L'Académie has done this in the past, and is dealing with the blowback today.
French, as people tend to know, uses gender in its grammar. Originally, there were feminine forms such as philosophesse in widespread use, but in the 1600s, around the time L'Académie was founded, the idea that "the masculine prevails over the feminine" became a standard French published grammars and dictionaries used, and they explicitly declared this to be the case not because it was an existing linguistic rule in French but because the language should reflect the "natural" male-dominant society of the time. So words such as la philosophesse was declared grammatically incorrect: le philosophe was the only proper term. (Besides, they probably chuckled, it's not like the little ladies could really think anyway, amirite?)
No really, they said that. And L'Académie, who still don't like girl cooties, was on board and kept enforcing that. So you'd see situations where, for instance, if you had an symphony orchestra of entirely female musicians, they'd be referred to as les musiciennes (fem.pl). If they added a single man to the orchestra, now the group is les musiciens (masc.pl), even though the man is outnumbered 100:1.

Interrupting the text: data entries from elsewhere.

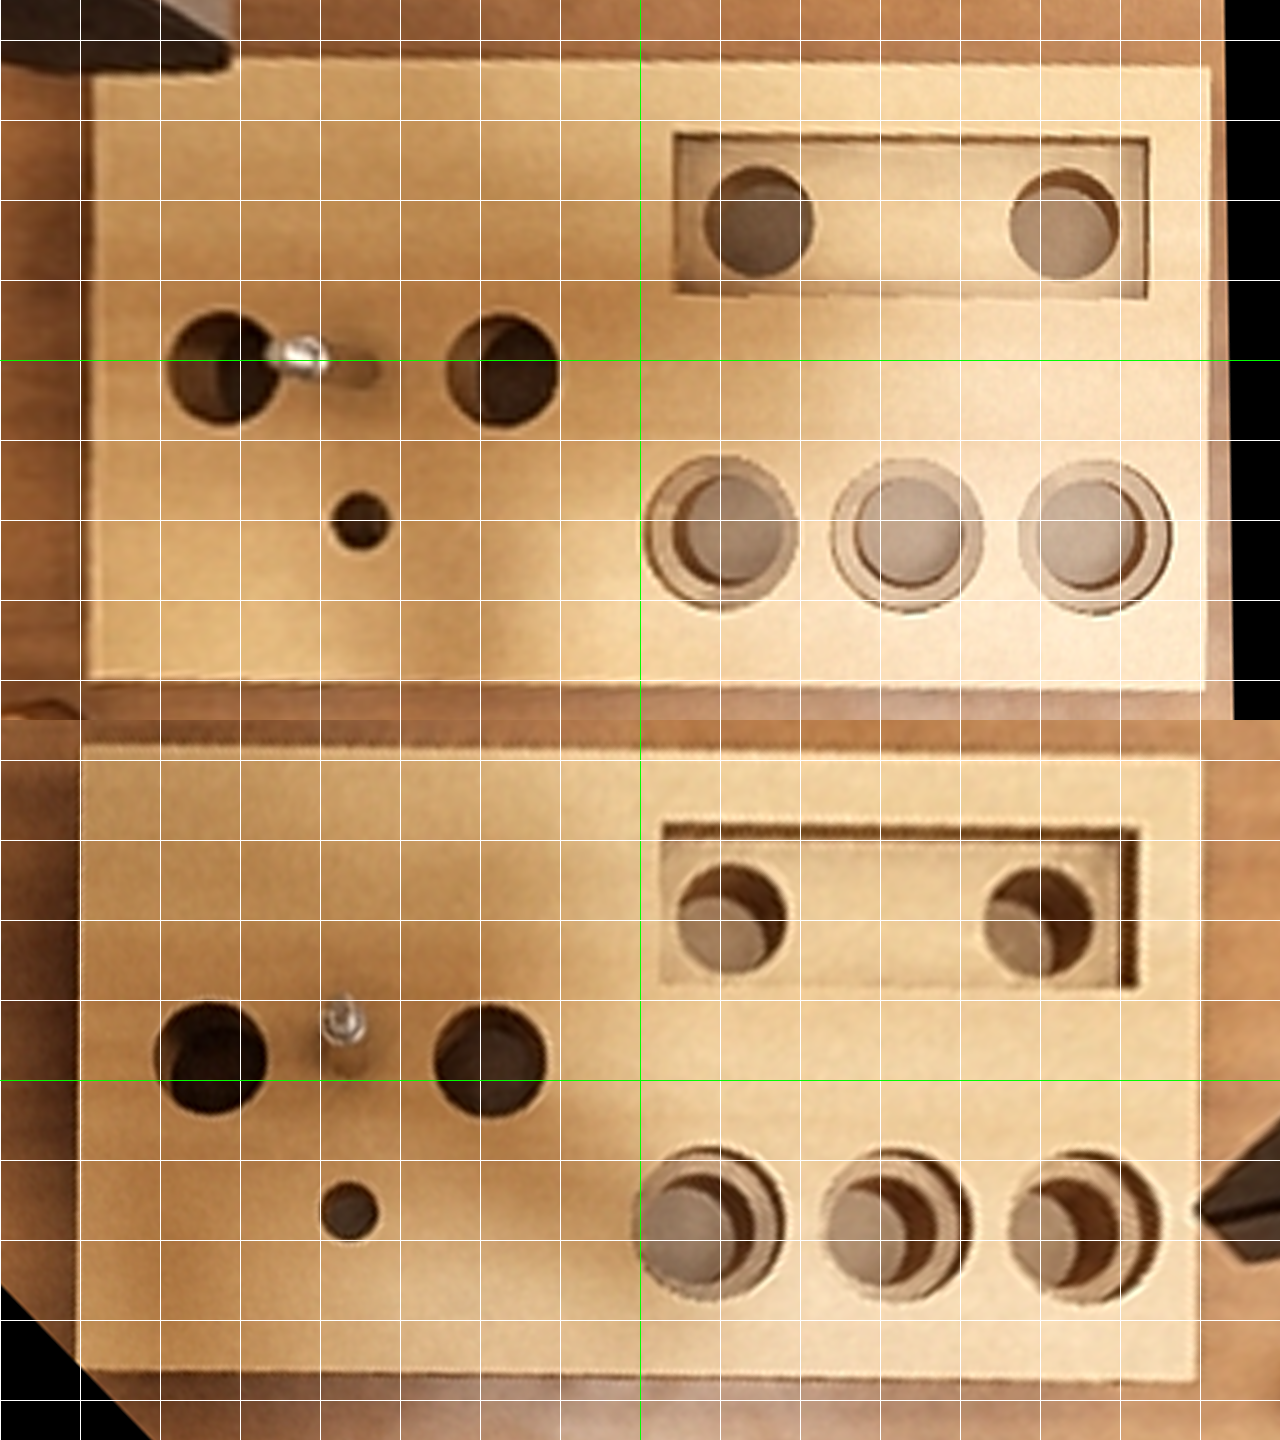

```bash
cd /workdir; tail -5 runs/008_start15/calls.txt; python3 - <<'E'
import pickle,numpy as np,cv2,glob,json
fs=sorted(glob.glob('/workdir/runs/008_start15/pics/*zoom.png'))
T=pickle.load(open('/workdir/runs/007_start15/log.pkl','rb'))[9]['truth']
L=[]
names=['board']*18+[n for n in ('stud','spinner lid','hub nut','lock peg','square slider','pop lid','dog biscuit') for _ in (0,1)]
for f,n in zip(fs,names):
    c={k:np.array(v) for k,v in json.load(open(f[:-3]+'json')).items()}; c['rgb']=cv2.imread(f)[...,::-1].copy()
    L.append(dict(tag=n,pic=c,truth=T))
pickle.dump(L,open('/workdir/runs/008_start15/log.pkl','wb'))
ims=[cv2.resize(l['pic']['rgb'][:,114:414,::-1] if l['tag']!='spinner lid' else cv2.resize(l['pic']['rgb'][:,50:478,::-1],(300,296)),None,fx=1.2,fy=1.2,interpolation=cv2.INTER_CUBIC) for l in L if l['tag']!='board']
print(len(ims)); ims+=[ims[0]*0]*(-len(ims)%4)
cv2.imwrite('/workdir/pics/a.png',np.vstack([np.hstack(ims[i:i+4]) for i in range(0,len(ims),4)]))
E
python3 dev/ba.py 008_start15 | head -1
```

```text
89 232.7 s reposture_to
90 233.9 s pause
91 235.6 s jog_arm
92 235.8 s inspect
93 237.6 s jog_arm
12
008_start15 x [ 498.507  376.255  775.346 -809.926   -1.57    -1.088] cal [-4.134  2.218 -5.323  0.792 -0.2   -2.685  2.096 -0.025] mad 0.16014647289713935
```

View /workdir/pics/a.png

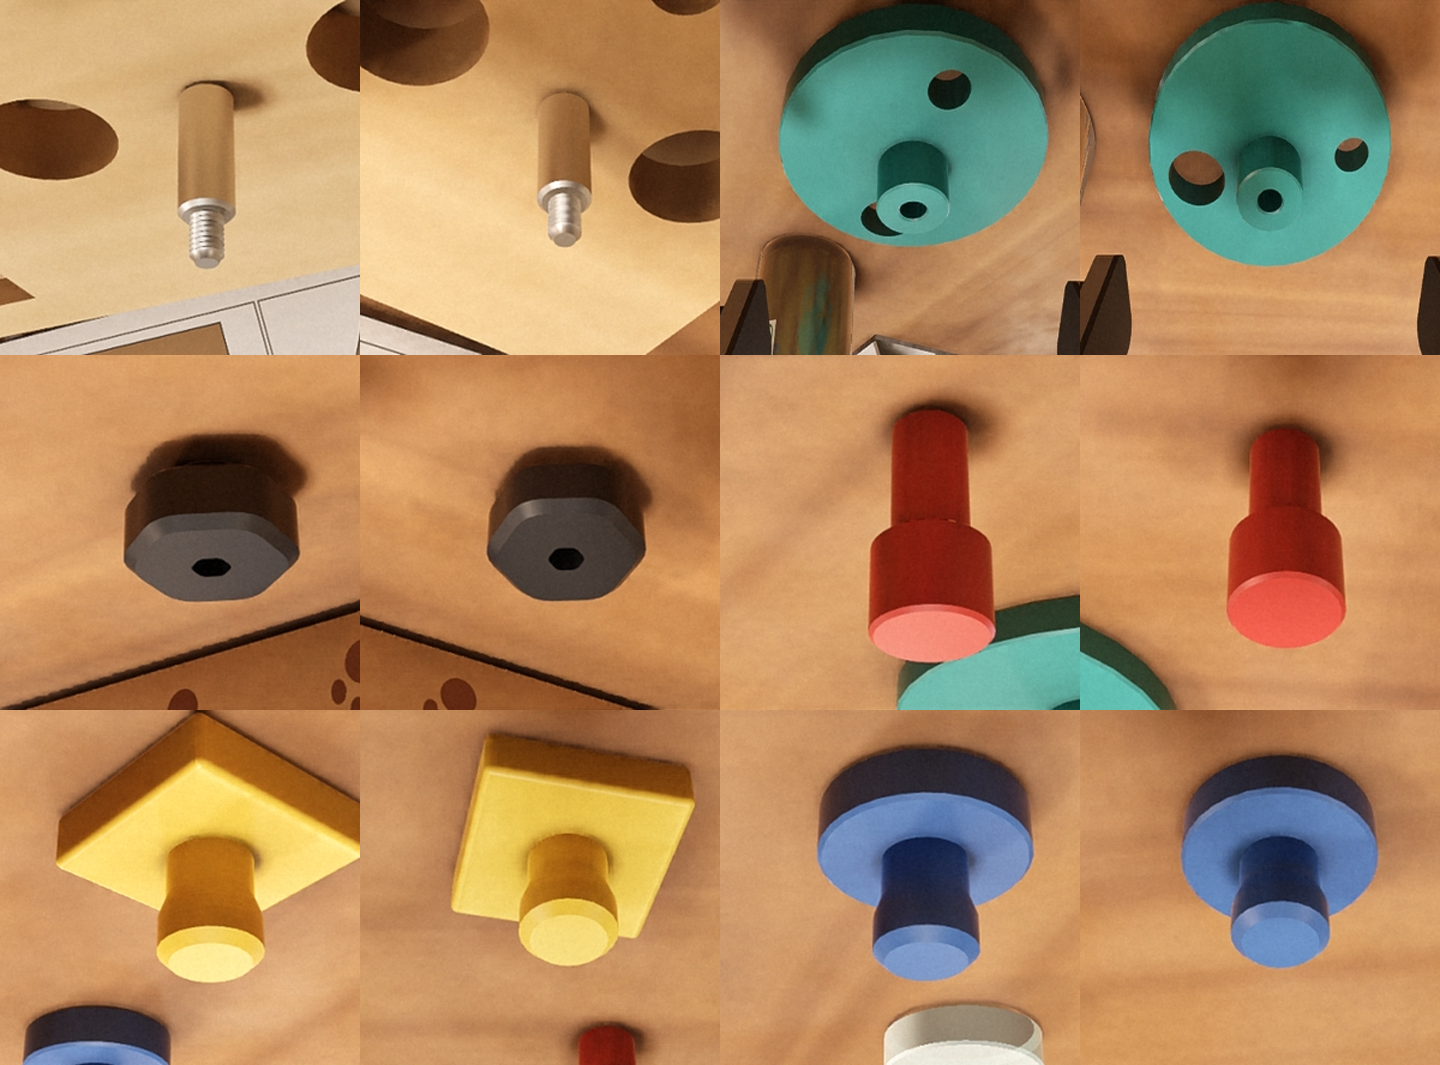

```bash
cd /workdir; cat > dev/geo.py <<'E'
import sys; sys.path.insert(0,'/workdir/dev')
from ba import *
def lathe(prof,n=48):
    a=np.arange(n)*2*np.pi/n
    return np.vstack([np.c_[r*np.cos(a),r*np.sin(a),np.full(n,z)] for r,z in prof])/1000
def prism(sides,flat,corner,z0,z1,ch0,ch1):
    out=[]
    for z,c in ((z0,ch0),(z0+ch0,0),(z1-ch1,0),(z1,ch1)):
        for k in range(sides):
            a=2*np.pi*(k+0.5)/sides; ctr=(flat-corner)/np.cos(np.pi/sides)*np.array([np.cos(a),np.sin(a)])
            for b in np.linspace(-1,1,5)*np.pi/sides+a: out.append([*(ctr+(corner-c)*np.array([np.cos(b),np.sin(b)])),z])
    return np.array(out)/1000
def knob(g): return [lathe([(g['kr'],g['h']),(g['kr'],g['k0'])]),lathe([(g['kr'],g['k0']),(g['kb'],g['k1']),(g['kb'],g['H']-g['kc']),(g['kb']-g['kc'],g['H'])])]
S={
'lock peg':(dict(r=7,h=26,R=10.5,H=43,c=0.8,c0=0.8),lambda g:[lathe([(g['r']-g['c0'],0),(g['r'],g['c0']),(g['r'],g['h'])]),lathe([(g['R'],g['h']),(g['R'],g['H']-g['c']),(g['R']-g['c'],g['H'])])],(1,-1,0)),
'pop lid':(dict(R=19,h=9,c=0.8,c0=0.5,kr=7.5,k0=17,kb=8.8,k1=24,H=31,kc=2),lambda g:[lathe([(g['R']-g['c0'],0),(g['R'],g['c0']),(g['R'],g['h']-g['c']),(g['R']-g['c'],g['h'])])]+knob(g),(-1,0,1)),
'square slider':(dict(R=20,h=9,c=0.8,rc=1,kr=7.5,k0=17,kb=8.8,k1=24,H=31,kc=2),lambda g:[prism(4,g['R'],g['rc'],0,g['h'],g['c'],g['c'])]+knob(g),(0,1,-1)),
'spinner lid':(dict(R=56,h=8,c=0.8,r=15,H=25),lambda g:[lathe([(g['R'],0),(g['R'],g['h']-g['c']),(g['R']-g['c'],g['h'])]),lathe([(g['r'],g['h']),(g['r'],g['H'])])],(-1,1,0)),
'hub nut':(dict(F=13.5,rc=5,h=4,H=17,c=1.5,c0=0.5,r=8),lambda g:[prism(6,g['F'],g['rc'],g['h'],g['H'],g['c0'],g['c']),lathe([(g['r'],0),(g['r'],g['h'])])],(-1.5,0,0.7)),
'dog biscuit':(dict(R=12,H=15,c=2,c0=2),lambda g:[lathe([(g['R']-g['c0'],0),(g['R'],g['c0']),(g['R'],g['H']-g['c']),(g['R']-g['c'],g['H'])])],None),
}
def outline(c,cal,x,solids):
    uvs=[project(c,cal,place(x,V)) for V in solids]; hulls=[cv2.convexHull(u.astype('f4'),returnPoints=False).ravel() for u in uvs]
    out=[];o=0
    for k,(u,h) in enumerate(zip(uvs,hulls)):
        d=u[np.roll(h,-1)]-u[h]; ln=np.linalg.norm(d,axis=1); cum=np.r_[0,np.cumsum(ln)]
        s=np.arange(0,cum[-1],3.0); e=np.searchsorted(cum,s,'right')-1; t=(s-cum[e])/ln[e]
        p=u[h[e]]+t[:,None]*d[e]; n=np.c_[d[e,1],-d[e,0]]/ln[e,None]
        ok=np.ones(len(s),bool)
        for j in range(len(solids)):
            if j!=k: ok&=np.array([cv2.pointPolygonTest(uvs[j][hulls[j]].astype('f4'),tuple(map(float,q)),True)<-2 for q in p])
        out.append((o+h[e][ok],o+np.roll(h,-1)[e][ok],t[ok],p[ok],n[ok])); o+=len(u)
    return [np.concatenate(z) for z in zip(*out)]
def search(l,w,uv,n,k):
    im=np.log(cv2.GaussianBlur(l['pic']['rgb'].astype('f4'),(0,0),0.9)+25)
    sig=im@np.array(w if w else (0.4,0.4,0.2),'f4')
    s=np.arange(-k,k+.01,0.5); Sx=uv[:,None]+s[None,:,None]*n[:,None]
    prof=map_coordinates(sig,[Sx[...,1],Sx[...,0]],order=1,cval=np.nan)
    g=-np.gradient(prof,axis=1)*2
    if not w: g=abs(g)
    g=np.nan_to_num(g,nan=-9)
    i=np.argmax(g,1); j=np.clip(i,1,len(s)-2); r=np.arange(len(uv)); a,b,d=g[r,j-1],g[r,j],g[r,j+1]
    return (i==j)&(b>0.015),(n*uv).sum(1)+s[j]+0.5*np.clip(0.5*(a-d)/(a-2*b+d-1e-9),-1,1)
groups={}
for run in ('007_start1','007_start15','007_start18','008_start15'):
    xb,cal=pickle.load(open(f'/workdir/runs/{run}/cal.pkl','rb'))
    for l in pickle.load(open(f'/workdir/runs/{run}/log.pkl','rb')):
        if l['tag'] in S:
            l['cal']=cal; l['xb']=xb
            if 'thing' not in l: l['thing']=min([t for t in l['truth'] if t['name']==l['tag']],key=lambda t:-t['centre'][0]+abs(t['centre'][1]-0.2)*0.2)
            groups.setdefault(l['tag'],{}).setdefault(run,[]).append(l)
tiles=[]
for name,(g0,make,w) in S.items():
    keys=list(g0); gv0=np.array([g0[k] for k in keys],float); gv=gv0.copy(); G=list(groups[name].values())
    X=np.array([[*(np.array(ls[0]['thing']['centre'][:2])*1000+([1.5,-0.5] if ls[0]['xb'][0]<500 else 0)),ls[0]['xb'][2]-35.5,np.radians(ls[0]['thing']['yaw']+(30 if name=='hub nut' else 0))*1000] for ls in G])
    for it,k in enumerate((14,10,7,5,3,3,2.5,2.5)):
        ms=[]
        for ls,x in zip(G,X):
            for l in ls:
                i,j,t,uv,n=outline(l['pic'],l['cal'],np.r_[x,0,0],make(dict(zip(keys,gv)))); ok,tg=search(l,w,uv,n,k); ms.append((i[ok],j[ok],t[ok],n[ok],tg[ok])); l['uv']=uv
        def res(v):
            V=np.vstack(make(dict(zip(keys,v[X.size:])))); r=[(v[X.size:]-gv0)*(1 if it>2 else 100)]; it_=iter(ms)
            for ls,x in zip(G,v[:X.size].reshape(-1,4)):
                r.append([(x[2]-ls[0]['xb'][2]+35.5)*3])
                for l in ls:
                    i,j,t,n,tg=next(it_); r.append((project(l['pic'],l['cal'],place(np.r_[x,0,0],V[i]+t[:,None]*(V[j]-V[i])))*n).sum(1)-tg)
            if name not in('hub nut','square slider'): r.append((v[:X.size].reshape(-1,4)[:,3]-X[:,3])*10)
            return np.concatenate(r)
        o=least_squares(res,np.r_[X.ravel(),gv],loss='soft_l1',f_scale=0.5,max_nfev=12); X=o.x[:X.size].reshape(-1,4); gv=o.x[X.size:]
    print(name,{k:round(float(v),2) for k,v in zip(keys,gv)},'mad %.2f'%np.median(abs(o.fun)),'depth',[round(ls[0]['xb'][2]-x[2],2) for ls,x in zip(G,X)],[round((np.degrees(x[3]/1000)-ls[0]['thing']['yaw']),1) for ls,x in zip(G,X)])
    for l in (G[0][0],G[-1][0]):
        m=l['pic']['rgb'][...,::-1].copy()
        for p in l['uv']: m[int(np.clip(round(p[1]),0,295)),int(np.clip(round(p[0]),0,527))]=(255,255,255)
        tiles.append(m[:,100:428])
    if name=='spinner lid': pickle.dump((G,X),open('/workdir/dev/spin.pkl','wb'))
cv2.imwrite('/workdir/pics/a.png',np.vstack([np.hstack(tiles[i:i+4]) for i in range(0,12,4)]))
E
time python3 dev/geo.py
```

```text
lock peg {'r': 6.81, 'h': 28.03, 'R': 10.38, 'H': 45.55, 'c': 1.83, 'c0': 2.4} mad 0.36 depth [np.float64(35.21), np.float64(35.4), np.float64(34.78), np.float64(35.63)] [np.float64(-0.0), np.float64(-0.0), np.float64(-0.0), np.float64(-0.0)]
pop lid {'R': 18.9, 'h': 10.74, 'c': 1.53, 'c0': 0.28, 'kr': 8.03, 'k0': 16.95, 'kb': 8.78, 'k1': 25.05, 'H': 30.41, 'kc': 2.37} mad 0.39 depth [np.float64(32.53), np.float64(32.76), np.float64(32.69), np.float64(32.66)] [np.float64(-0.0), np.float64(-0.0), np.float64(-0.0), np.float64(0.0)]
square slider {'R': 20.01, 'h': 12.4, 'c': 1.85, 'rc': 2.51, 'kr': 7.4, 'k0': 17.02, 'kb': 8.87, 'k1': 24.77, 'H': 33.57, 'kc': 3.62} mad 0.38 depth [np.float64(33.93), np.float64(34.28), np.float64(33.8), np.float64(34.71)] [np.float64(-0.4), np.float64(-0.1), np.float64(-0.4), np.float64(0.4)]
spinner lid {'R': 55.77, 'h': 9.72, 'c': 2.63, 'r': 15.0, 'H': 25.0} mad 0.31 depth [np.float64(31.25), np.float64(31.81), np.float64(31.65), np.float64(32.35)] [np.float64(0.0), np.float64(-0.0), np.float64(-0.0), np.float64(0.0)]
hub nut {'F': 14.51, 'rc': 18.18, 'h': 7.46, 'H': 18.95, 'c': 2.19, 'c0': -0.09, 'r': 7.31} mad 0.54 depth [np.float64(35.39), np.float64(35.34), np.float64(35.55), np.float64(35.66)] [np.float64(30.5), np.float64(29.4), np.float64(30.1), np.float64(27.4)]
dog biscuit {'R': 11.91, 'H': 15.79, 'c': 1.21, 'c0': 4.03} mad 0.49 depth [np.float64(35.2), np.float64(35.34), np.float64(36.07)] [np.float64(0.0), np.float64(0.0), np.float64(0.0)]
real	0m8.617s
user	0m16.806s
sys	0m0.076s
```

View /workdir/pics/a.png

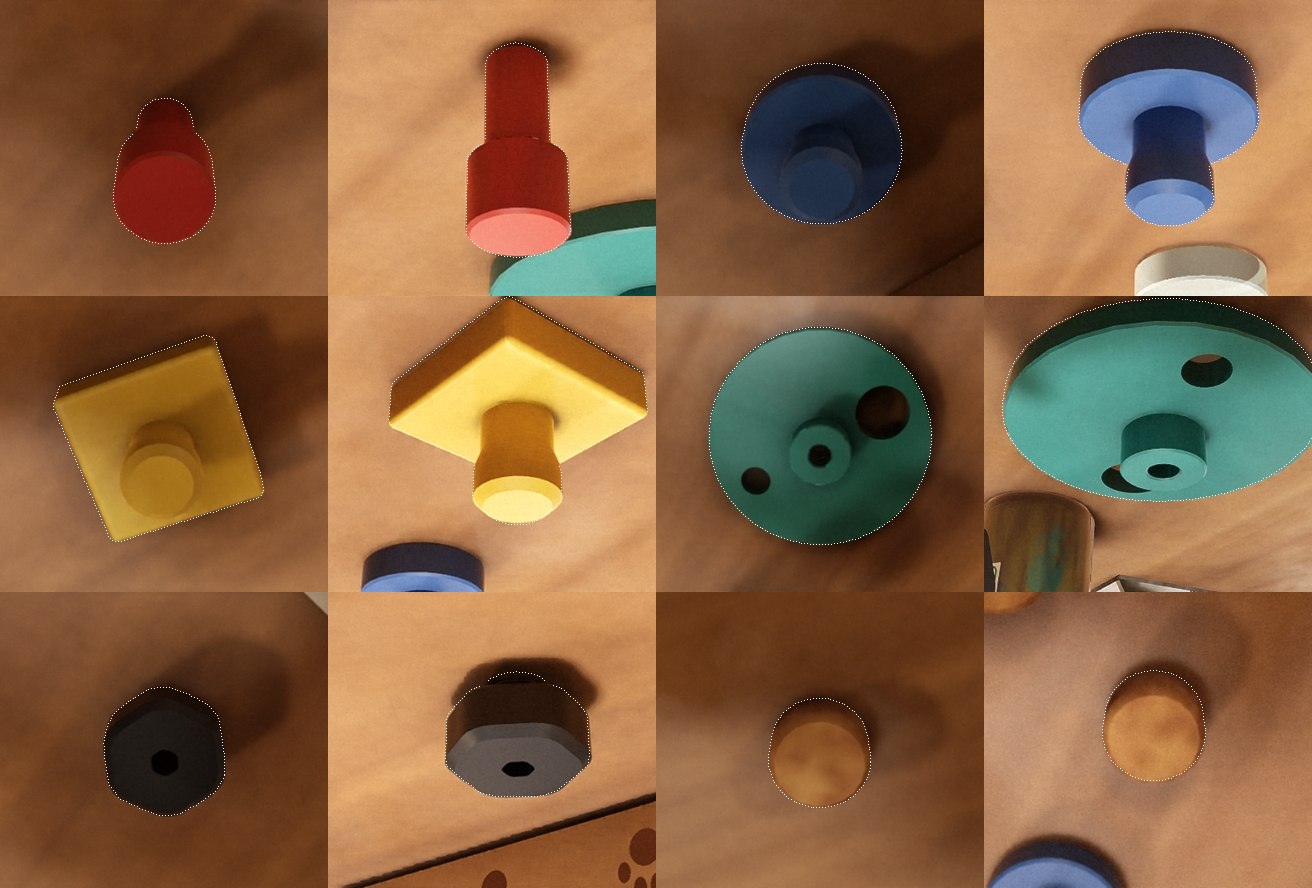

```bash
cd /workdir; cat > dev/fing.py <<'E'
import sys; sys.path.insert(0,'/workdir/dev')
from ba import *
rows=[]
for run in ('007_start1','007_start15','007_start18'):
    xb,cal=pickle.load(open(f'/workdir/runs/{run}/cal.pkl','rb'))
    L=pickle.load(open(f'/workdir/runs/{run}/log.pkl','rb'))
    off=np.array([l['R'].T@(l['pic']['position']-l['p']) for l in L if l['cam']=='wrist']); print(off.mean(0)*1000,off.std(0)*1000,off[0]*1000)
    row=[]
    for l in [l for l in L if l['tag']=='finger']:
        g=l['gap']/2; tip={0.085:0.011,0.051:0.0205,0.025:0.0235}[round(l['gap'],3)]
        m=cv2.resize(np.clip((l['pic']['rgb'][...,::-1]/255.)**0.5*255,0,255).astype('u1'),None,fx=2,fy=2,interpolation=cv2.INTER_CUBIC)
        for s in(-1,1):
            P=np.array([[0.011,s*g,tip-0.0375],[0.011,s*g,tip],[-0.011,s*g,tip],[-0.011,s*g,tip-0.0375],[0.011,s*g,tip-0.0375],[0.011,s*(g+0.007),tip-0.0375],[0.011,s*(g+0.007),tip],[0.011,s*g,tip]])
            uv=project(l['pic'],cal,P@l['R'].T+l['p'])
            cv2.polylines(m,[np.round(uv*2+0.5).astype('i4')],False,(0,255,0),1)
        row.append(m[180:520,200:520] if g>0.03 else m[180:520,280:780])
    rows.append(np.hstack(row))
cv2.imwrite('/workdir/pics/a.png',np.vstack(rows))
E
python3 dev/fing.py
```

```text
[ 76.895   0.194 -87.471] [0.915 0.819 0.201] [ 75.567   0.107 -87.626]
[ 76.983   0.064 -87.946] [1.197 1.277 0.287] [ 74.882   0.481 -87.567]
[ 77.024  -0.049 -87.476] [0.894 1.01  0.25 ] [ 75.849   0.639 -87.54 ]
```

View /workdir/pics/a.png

The blowback happening now, which les immortels (of course, never les immortelles) are fighting hard against, is to tweak French to be a bit more inclusive, by doing things like creating constructions analogous to the "Latinx" term, changing some nouns so that the feminine form is fully accepted as grammatically equal to the male, and perhaps even considered the default; to use an example I just made up, if you referred "an engineer" as a generic, you'd use une ingénieure instead of un ingénieur. And even stopping that stupidity where a single man changes the entire grammatical gender of a group, regardless of how outnumbered he is.